La Serenissima: Venedig zwischen Altstadt-Mystik und Overtourism!

„La Serenissima“ – Diesen bezaubernden Beinamen, abgeleitet von „serenus“ (Durchlaucht, adjektivisch auch heiter, fröhlich) trägt die wunderschöne Lagunenstadt Venedig seit Jahrhunderten. Und dieses Lebensgefühl trifft auch jene ins Herz, die mit einem Schiff von der Adria kommend sich Richtung Markusplatz und Markusdom nähern. Venedig – Die Stadt der Liebe und jener Romantikerinnen, die auf einen Heiratsantrag während einer Gondelfahrt warten, Venedig – Die Stadt der Masken (obwohl der Karneval erst wieder seit 1979 offiziell stattfindet), Venedig – Die Stadt ohne Autos und ohne Straßenverkehr, in der sich die Menschen zu Fuß im Labyrinth der engen, pittoresken Gassen und Brücken oder auf den Wasserstraßen der über 100 Kanäle bewegen. Zu schön, um wahr zu sein. Vielleicht. Denn die Einheimischen klagen seit Jahren über einen „Overtourism“. Im Jahr 2019 registrierte die Hauptstadt Venetiens rund 13 Millionen Übernachtungen, dazu kommen aber noch rund 18 Millionen Tagestouristen, die gerade einmal durchschnittlich 20 Euro in Venedig ausgeben. Das historische Zentrum, das die nationalen und internationalen Touristen erkunden, hat gerade einmal ca. 53.000 Einwohner.

 

Insgesamt zählte Venedig, seit 1987 UNESCO-Weltkulturerbe, am 1. Jänner 2020 259.150 Einwohner, davon leben ca. 180.000 in den Stadtteilen auf dem Festland. Die Stadt besteht aus sechs Bezirken, das historische Zentrum gehört zur Municipalita Venezia Murano-Burano, die wiederum aus sechs Sestieri besteht. Der 4 km lange Canal Grande, der das letzte Stück des durch die Lagune ziehenden Flusses Brenta darstellt, teilt die Sestieri in zwei Hälften. San Marco (inkl. Markusplatz, Dogenpalast,…), Cannaregio und Castello werden als citra (diesseits des Dogenpalastes), San Polo, Dorsoduro und Santa Croce als ultra bezeichnet. Der zweite insulare Bezirk Venedig ist die Municipalita Lido-Pellestrina im östlichen Teil der Lagune, bekannt durch das mondäne Seebad und durch die jährlich stattfindenden Filmfestspiele. Die anderen 4 Bezirke Venedigs – Mestre Carpendedo, die Industriehochburg Marghera, Favaro Veneto (inkl. Flughafen) und Chirignago-Zelerino - liegen am Festland.

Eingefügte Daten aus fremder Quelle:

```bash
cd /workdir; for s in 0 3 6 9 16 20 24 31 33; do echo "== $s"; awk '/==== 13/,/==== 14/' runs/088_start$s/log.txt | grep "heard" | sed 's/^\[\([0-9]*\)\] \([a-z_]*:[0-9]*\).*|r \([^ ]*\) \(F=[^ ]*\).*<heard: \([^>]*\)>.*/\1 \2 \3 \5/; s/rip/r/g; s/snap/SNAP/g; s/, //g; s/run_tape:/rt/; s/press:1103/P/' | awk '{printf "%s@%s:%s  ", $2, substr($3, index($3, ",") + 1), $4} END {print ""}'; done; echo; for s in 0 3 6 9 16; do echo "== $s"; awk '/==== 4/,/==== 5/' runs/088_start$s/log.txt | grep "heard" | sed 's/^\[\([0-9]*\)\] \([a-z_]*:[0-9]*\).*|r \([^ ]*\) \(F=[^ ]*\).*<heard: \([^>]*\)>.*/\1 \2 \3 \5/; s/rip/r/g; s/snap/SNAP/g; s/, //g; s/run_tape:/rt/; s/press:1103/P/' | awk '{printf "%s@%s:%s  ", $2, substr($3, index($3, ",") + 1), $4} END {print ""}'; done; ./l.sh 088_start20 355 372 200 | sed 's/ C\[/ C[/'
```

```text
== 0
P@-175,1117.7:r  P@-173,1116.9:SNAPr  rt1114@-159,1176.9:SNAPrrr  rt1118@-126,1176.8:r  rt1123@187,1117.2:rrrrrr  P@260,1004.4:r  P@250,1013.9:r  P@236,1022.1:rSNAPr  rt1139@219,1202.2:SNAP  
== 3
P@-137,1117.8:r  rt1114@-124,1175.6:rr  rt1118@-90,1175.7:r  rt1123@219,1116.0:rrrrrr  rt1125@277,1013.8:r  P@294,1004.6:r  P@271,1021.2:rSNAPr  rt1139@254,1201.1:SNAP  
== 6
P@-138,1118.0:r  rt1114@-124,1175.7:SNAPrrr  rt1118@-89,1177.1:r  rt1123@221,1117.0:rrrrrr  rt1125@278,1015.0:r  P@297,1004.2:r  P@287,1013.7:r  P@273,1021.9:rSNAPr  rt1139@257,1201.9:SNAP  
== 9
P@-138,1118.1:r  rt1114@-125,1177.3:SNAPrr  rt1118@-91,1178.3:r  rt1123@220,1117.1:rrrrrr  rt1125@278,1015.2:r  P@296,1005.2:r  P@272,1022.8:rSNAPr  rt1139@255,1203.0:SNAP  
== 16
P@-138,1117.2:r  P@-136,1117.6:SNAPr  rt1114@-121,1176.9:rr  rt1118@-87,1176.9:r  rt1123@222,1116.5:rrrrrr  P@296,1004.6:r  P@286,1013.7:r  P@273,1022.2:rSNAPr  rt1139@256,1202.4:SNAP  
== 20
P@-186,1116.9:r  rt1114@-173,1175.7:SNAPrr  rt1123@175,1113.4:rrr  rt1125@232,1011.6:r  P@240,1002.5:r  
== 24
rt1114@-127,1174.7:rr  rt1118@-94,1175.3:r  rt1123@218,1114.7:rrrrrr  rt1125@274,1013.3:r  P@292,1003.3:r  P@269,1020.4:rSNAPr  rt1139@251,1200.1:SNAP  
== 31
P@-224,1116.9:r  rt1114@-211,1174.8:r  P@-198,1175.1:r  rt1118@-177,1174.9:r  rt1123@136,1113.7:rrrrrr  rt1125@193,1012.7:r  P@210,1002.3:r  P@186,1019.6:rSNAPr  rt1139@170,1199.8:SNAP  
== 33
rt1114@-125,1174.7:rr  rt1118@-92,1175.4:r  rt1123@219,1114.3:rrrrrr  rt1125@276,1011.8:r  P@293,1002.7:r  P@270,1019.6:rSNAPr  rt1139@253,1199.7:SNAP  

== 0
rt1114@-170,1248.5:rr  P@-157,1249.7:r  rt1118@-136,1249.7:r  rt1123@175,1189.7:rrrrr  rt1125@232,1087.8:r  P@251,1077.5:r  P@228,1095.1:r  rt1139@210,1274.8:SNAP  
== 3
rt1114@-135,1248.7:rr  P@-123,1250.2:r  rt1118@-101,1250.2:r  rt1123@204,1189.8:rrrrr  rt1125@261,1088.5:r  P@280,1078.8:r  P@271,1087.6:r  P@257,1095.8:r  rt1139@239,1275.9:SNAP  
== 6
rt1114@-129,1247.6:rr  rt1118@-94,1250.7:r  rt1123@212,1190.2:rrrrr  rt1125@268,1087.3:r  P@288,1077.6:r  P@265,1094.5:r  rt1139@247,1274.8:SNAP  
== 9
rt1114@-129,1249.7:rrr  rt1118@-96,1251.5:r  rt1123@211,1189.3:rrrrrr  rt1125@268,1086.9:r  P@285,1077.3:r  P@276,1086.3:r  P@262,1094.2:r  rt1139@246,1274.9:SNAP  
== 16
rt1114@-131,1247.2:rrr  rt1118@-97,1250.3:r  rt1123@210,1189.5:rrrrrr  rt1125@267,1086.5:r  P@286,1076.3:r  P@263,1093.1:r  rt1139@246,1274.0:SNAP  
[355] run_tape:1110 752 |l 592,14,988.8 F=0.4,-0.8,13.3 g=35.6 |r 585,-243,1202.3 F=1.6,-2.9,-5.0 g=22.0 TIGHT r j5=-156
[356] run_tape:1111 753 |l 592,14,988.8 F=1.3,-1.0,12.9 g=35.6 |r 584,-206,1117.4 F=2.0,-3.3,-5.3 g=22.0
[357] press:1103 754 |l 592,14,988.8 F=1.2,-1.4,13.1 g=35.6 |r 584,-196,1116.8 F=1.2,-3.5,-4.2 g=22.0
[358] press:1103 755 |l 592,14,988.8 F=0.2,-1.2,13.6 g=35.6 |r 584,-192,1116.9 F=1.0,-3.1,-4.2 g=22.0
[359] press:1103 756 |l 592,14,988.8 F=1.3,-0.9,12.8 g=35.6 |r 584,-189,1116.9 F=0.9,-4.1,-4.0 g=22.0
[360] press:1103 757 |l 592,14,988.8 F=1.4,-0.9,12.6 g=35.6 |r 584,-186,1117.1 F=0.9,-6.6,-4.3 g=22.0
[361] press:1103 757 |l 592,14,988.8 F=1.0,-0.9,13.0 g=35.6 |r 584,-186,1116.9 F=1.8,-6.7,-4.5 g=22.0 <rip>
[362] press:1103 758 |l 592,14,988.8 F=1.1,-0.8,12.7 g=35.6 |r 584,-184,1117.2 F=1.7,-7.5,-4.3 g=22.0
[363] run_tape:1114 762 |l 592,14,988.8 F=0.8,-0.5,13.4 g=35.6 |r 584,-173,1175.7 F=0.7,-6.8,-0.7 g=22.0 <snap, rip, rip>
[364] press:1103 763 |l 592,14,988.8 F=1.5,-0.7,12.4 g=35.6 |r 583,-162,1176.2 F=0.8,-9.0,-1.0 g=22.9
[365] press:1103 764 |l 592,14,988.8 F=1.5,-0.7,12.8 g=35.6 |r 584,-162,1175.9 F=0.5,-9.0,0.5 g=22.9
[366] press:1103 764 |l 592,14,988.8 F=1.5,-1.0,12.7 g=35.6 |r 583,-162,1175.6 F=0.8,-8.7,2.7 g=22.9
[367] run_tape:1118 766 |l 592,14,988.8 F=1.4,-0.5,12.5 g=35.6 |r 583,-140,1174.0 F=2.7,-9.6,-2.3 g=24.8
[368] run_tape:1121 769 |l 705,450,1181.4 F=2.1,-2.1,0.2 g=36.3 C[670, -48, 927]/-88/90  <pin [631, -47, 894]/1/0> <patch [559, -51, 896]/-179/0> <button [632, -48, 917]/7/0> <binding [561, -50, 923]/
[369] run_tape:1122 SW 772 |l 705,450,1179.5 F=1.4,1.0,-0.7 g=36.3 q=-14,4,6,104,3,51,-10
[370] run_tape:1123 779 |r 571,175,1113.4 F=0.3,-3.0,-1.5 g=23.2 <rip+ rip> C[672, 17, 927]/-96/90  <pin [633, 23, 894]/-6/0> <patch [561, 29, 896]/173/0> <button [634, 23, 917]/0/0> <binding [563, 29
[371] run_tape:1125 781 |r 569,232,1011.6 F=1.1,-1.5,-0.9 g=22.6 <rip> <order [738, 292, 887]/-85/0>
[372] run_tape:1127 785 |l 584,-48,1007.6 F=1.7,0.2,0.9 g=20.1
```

Tod in Venedig, Wenn die Gondeln Trauer tragen, The Tourist, Moonraker, Casino Royale (James Bond),…  - Zahlreiche hochkarätige Blockbuster und Avantgarde-Streifen wurden vor der wunderschönen Kulisse Venedigs gedreht. So auch die geniale Neuverfilmung des Patricia Highsmiths-Romans „Der talentierte Mr. Ripley“. So diente u.a. das älteste Kaffeehaus Italiens, das Caffe Florian auf der Piazza San Marco, als Treffpunkt für böse und meisterhafte Intrigen des aus einfachen Verhältnissen stammenden Tom Ripley, der in die Rolle seines ermordeten Freundes Dickie Greenleaf (im Film: Jude Law) schlüpft. Das Caffe Florian, direkt unter den Arkaden der Procuratie Nuove gelegen, wurde im Dezember 1720 eröffnet. Einst ein Epizentrum der Künstler und Intellektuellen sind heute die Touristen dem Charme des Kaffeehauses verfallen. 

 

Bis zu 90.000 Menschen besuchen in der Hauptsaison den 175 Meter langen und 82 Meter breiten Markusplatz, laut Napoleon der „schönste Festsaal Europas“. Im Mittelpunkt steht der Markusdom mit seinem freistehenden Campanile (Glockenturm). Der nach einer Zerstörung im Stil Konstantinopels wiedererrichtete Markusdom (1094) diente einerseits als Schrein für die Gebeine des Evangelisten Markus, andererseits als Staats- und Palastkirche der Dogen. Der Campanile ist mit seinen 98,6 Metern das höchste Bauwerk Venedigs und hatte einst auch eine Funktion als Leuchtturm.

 

Auf dem Markusplatz befinden sich weiters die Prokuratien (die ehemaligen Verwaltungsgebäude der Republik) und der Dogenpalast. Weltberühmt ist die sogenannte „Seufzerbrücke“ (Ponte die Sospiri) über den 8 Meter breiten Rio di Palazzo, die den Dogenpalast mit dem neuen Gefängnis Venedigs (der Prigioni nuove) verbindet. Hier werden seit dem Jahr 1602 verurteilte Rechtsbrecher in die Haft (oder früher zur Hinrichtung) geführt. Mit einem letzten Blick und einem traurigen Seufzen Richtung Lagune und Freiheit.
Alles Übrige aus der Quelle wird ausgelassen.